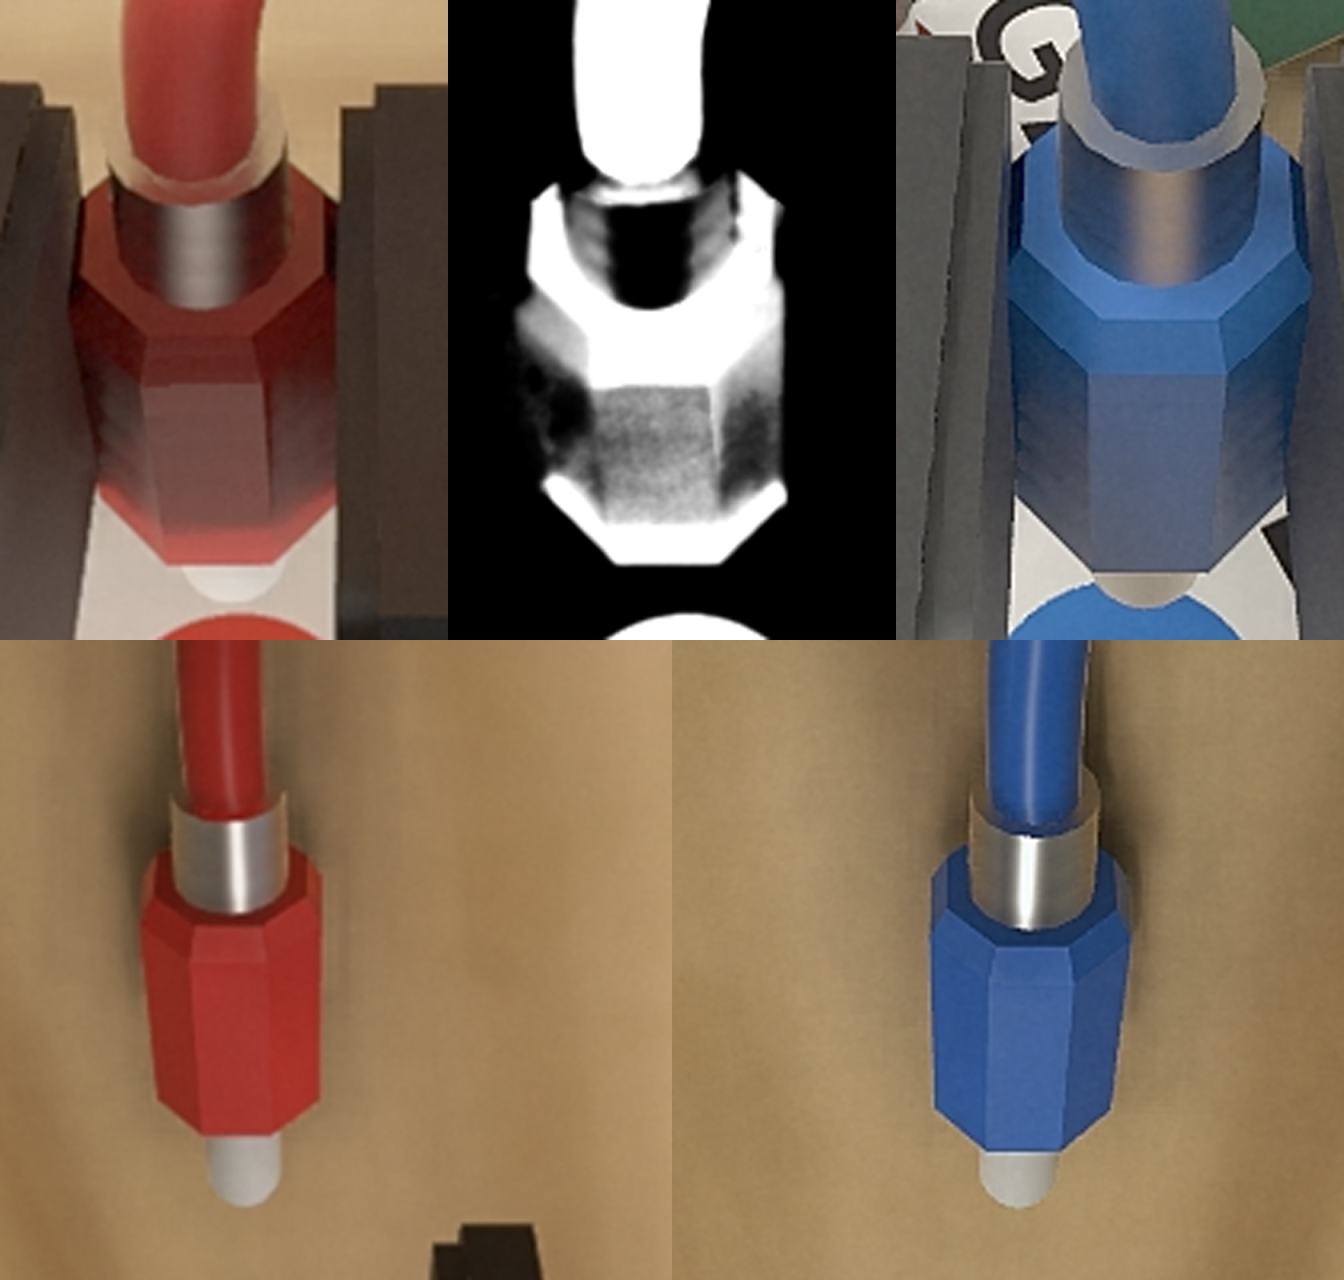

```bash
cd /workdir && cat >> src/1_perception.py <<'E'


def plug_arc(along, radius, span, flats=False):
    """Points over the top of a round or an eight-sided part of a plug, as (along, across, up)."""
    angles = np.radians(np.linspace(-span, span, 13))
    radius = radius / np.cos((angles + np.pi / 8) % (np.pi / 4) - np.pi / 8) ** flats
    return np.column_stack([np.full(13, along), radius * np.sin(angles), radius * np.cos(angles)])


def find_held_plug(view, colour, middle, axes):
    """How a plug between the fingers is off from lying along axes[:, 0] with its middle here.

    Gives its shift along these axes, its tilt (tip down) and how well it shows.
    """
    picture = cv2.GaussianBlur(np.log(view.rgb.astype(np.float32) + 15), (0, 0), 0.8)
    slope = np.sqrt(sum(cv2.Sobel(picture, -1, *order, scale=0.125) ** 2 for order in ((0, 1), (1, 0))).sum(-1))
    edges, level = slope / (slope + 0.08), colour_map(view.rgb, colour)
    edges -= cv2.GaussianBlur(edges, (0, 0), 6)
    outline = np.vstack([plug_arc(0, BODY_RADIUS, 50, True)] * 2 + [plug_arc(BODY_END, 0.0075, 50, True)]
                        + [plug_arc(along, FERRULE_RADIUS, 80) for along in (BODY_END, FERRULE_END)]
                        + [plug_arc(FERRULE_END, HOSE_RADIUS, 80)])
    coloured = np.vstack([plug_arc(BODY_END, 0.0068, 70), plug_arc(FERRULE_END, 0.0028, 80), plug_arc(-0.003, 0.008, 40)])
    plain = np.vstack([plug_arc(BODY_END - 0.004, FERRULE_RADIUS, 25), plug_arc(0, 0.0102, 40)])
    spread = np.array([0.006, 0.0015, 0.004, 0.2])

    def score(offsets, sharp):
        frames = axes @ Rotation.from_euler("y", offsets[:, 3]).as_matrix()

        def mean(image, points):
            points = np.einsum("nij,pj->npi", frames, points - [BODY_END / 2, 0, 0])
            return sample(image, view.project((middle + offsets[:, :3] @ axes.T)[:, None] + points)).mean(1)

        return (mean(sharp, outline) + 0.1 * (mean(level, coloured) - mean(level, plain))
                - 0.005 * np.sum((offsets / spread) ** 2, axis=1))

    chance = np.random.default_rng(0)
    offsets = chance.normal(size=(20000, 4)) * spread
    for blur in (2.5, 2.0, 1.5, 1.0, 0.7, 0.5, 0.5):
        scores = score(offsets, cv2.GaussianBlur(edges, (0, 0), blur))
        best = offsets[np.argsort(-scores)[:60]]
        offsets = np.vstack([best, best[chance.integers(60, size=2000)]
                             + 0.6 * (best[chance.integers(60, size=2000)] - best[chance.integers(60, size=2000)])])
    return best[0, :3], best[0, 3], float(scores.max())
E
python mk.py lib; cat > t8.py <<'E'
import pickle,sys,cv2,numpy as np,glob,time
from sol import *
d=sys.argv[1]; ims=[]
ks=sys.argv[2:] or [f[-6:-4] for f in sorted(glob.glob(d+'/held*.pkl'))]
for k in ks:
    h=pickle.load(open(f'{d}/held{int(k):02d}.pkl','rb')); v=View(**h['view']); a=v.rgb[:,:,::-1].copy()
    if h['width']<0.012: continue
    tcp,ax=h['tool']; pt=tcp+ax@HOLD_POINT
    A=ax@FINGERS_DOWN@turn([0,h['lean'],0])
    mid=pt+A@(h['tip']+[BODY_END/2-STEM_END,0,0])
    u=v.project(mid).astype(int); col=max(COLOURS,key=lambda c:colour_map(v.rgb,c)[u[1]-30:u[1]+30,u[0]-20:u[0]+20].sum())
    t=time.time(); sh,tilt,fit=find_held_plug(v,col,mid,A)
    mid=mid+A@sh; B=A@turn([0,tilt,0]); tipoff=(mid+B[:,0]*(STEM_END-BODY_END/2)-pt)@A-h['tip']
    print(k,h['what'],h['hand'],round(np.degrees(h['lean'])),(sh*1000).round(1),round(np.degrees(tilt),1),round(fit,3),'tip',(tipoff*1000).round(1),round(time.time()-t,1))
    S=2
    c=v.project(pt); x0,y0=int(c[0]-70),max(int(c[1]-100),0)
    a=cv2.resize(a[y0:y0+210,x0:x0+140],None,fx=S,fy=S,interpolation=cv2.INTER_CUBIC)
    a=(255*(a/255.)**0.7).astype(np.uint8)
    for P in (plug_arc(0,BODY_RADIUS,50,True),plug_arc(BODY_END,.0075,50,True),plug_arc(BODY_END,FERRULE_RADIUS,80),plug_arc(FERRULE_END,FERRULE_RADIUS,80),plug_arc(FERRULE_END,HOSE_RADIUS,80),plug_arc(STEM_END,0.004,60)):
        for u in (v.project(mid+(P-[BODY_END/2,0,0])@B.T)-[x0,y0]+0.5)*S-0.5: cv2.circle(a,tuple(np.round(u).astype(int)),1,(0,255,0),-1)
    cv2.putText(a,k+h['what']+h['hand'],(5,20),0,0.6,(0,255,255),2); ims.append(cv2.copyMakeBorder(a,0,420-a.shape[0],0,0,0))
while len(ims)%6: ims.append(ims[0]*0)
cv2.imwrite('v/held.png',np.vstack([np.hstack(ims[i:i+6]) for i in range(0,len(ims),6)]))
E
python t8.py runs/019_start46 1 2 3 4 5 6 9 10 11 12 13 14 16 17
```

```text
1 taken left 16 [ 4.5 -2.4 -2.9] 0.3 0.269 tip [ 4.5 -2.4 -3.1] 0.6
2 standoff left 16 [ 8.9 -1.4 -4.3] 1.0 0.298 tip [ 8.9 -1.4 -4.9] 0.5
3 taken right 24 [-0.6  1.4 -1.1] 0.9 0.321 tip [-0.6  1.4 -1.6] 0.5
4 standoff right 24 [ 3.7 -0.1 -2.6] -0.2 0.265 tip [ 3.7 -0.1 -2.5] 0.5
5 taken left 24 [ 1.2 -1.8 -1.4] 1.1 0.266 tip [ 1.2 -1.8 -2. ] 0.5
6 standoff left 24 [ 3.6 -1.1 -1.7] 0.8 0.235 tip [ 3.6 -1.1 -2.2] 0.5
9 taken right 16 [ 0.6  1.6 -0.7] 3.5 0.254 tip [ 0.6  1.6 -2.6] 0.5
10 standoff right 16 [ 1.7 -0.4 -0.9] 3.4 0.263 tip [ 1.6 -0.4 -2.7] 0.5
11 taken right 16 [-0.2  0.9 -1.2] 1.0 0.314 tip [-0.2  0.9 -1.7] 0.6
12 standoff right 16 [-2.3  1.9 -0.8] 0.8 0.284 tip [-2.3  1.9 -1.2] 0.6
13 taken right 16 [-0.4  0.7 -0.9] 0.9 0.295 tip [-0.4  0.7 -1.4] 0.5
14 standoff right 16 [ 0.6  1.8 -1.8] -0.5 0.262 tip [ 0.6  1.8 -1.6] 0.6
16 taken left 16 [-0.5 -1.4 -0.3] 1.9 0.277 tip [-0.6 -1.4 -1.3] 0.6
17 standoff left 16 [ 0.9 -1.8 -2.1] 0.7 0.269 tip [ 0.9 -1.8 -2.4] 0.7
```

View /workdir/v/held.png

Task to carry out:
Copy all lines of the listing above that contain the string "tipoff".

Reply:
    mid=mid+A@sh; B=A@turn([0,tilt,0]); tipoff=(mid+B[:,0]*(STEM_END-BODY_END/2)-pt)@A-h['tip']
    print(k,h['what'],h['hand'],round(np.degrees(h['lean'])),(sh*1000).round(1),round(np.degrees(tilt),1),round(fit,3),'tip',(tipoff*1000).round(1),round(time.time()-t,1))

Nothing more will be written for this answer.